The Art of Agile Alliances

Six years ago I published a book called The Strategic Alliance Handbook - A Practitioners Guide. The book was meant to represent all I had leaned in the previous 16 years about best practices in business to business alliances. Six years later and I revisited those best practices with two fellow authors @Jim Whitehurst (not the Red Hat one the IBM and SAP one!) and @Gavin Booth (he of ex Accenture, KPMG and now AWS fame!). The new book is called the Strategic Alliance Fieldbook - The Art of Agile Alliances. A lot has changed in the last six years, and paradoxically a lot has remained the same. But one conundrum became increasingly clear as we developed our research for the book which is: six years ago best practice was 'build the relationship first and it will lead to results' the mantra now is 'deliver results and that will build the trust to develop the relationship'.

We are seeing this obsession with speed, responsiveness and flexibility in multiple business areas, usually combined with a desire for innovation. But nowhere more so than in the field of alliances and more particularly strategic alliances. For many years companies had the luxury of spending up to six months developing a robust and comprehensive business model secure in the knowledge that they had 5-7 years worth of value that could be reaped from putting down these strong relationship foundations.

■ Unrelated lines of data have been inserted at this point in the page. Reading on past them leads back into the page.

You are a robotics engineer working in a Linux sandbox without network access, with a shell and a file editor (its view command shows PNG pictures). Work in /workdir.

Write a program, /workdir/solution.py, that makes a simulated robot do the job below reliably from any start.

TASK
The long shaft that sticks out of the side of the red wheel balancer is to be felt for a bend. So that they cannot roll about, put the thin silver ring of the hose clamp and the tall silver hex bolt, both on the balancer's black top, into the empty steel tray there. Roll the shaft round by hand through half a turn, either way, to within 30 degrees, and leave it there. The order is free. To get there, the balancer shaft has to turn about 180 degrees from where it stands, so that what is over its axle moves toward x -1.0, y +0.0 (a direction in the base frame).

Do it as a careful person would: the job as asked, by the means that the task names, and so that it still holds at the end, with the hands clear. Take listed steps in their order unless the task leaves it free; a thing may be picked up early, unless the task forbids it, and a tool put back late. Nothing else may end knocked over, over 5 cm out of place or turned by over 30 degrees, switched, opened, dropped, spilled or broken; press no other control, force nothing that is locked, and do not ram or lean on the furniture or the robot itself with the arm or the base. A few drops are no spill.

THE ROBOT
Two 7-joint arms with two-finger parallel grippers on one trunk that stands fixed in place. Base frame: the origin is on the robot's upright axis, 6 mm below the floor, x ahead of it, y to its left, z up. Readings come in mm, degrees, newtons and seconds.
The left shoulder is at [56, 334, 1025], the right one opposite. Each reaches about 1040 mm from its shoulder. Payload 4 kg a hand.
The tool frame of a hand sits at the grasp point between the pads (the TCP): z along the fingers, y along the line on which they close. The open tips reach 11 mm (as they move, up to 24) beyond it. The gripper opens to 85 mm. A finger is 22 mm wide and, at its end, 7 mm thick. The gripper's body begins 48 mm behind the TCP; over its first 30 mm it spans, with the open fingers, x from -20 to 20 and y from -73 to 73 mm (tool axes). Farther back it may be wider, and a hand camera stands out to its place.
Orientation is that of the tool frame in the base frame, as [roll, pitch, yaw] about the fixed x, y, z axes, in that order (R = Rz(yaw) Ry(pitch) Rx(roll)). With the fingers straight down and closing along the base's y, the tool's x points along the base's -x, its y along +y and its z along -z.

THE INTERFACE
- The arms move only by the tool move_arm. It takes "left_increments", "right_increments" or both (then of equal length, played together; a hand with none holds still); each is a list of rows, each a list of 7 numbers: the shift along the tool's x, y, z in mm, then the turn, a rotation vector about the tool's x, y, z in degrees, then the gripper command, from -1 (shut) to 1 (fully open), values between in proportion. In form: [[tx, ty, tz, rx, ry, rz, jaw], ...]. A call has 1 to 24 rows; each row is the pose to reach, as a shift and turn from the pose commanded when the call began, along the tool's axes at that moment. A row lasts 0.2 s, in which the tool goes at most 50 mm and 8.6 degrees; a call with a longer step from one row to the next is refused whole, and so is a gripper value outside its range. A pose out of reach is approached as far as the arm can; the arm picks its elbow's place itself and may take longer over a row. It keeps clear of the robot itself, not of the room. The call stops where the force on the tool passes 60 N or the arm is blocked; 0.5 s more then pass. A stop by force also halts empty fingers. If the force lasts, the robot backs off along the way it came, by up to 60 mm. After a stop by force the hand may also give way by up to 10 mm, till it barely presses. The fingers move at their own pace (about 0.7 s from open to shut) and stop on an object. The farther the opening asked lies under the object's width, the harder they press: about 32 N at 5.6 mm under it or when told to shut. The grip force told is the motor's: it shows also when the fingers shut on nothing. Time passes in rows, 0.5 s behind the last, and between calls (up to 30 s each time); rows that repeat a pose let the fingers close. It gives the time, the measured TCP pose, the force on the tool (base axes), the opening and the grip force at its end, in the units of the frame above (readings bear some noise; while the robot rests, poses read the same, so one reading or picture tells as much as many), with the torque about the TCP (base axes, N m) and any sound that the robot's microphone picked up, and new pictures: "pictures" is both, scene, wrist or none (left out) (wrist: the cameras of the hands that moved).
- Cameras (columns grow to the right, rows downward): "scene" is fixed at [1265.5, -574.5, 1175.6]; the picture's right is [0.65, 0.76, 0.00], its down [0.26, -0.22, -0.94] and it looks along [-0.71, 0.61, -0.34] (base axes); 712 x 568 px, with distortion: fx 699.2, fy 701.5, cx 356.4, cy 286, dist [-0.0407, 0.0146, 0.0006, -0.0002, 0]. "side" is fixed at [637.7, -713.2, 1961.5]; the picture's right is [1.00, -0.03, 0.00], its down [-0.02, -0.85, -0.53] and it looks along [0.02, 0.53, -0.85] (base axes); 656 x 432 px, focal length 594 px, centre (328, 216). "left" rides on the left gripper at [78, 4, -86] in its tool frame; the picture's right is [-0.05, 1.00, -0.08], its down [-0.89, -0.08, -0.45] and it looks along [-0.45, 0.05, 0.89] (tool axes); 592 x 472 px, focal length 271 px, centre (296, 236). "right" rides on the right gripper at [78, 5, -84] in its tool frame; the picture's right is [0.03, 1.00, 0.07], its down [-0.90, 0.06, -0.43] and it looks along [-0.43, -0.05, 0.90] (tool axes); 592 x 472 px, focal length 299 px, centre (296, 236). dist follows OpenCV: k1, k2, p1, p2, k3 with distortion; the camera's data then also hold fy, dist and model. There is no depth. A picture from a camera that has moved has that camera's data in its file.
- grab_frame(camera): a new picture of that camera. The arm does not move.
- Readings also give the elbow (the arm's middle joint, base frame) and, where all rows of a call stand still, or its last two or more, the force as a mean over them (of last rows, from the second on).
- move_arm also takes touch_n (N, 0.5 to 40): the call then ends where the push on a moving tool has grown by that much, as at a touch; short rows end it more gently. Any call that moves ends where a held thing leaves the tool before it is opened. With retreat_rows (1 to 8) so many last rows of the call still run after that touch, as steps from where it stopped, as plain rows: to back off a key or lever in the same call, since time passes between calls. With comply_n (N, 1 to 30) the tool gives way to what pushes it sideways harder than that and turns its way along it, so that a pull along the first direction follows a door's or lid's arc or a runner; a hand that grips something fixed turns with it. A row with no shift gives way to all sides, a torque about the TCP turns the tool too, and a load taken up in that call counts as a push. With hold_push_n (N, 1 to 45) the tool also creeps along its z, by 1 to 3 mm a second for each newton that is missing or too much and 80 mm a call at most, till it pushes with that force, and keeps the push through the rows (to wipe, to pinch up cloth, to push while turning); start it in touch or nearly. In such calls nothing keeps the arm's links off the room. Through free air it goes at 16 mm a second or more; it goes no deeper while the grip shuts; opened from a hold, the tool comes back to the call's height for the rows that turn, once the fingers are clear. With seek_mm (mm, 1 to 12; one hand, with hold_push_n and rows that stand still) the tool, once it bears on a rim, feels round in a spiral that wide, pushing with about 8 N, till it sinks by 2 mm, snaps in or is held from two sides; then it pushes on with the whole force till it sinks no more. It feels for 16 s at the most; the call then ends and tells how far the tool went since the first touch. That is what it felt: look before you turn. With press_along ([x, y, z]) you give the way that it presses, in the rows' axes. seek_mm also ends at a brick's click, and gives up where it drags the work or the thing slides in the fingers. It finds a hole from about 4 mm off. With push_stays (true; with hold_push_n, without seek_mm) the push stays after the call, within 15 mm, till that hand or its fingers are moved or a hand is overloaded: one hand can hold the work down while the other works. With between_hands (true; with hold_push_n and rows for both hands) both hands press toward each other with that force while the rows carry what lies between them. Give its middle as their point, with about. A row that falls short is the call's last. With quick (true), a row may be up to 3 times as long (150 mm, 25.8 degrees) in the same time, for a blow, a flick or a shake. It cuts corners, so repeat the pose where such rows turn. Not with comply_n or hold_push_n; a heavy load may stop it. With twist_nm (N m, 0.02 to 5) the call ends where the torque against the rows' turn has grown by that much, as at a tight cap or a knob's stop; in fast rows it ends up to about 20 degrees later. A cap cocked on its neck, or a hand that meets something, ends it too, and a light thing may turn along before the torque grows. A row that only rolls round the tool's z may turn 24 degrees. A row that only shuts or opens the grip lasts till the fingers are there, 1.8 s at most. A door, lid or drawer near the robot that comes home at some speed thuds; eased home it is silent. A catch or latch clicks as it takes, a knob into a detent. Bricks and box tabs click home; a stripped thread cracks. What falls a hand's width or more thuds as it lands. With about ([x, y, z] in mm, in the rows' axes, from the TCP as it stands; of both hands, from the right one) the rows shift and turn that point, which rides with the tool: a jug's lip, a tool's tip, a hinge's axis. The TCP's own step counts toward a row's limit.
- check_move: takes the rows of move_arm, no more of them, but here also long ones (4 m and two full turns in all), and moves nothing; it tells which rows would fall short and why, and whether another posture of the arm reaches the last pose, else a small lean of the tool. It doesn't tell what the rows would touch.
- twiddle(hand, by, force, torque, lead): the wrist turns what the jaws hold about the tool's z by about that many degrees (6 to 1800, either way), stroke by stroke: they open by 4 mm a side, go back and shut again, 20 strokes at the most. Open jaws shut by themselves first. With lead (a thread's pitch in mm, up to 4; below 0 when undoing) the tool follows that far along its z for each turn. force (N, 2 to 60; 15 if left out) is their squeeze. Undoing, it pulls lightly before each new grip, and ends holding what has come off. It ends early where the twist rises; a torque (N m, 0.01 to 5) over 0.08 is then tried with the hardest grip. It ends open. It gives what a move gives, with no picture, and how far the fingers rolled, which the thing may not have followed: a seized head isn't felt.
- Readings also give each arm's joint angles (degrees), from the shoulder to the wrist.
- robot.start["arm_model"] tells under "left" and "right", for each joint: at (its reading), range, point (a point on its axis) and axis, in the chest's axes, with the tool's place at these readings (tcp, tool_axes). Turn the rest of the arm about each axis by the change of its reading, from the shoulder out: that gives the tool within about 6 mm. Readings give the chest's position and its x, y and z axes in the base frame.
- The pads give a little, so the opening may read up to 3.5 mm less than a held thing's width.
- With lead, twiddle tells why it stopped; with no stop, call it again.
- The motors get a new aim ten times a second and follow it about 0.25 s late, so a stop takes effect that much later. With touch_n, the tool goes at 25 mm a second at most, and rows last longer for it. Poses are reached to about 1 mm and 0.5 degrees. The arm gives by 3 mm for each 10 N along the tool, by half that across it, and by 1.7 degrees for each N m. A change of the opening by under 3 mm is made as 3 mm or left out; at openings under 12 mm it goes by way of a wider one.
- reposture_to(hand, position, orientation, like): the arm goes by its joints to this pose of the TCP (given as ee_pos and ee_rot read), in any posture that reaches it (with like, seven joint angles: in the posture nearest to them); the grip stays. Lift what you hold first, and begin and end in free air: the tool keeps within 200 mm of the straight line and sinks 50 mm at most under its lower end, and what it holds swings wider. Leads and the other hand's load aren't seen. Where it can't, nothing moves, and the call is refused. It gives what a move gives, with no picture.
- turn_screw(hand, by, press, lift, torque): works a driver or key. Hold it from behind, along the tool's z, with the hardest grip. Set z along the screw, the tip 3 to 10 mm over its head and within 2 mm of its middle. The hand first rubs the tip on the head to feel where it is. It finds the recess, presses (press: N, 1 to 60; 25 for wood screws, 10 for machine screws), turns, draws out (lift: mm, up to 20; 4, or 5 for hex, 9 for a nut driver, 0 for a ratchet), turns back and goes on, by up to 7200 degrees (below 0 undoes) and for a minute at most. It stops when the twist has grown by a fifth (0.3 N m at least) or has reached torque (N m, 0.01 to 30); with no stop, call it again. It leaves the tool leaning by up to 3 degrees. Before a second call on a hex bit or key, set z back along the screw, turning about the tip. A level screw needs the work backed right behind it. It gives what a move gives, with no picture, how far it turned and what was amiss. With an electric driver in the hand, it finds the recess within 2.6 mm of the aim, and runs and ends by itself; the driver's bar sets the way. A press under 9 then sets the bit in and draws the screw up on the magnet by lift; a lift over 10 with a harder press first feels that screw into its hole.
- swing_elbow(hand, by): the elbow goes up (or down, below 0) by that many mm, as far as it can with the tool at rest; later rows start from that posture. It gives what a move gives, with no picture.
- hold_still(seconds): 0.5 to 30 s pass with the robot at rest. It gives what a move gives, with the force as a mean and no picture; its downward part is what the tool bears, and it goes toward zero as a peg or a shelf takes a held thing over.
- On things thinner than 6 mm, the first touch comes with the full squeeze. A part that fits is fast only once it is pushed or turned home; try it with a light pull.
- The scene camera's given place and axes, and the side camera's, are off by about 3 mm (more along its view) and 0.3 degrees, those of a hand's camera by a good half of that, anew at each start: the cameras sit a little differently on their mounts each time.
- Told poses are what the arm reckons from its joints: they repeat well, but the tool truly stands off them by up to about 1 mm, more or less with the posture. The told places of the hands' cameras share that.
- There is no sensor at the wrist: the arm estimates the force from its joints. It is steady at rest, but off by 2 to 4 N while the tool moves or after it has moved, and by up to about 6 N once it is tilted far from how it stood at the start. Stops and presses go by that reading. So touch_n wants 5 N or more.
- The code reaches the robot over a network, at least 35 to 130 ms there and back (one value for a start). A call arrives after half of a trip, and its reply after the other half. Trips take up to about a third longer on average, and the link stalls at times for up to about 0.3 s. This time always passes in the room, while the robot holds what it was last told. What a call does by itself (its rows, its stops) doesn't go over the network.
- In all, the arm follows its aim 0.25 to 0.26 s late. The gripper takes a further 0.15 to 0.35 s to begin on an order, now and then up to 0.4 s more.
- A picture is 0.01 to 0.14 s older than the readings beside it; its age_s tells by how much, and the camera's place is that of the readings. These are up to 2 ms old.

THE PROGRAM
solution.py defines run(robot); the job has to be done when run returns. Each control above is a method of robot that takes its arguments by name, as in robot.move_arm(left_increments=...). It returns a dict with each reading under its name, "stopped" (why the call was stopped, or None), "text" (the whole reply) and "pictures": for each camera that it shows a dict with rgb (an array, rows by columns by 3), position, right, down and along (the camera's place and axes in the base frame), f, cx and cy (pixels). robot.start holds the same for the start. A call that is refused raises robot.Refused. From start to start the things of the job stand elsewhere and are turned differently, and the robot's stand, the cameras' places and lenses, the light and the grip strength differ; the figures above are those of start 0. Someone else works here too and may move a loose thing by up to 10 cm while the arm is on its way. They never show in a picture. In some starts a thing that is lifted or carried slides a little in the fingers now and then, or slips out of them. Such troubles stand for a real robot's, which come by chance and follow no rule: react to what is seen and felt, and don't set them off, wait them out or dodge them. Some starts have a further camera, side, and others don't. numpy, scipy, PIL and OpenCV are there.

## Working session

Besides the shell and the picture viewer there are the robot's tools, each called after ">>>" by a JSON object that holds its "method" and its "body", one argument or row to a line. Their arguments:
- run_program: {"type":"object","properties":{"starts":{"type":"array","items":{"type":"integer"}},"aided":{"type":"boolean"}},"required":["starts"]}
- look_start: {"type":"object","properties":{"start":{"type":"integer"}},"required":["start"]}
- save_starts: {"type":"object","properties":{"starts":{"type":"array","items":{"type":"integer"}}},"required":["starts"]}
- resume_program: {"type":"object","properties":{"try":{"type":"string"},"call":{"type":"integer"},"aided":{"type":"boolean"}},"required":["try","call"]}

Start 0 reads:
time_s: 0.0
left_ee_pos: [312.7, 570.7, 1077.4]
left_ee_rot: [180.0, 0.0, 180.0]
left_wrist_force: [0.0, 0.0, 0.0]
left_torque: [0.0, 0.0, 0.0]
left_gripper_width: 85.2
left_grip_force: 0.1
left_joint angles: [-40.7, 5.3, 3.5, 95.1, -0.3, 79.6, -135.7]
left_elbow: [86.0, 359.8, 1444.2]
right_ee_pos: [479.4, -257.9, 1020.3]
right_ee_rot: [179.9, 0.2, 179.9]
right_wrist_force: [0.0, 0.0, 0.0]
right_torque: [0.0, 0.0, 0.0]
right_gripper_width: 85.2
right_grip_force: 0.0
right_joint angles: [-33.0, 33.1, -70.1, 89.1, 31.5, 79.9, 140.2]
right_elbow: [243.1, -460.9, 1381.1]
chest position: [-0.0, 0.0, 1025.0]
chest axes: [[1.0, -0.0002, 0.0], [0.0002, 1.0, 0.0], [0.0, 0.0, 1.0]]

This is not the case today. Market opportunities are becoming ever more fleeting and if organisations cannot ally quickly and effectively then they run the risk of missing out on valuable business development opportunities. But it's not just missing out on new opportunities. Alliances now need to be flexible vehicles which can react quickly to changes in market conditions. Remember all those alliances that you formed 5-10 years ago using information that was current then? Well they need to pivot to the new digital reality of today and they need to do so quickly and effectively.

Hence the important tagline for the book 'The Art of Agile Alliances'; and here again we come across another paradox. Which is How do you accelerate alliances? How do you make them move faster? How do you make them more responsive? The counter intuitive answer the we discovered during our research was that you need to use an alliance process that is designed to deliver results early. Rather than 'wing it' by inventing the governance structure and identification of key stakeholders as you go; you need to have a ready made Agile Alliances playbook that both sides can adopt to build speed into the alliance design, development and deployment from the outset. Its somewhat like the distinction between being 'cloud ready' and 'cloud native' in technology terms.

The good thing is that the book contains multiple examples of Agile Alliances in action and also has a plethora of templates and tools to help you build agility into your alliances. Not to mention a ready made Agile Alliances Assessment Tool which will allow you to discover 'How Agile are my Alliances?'.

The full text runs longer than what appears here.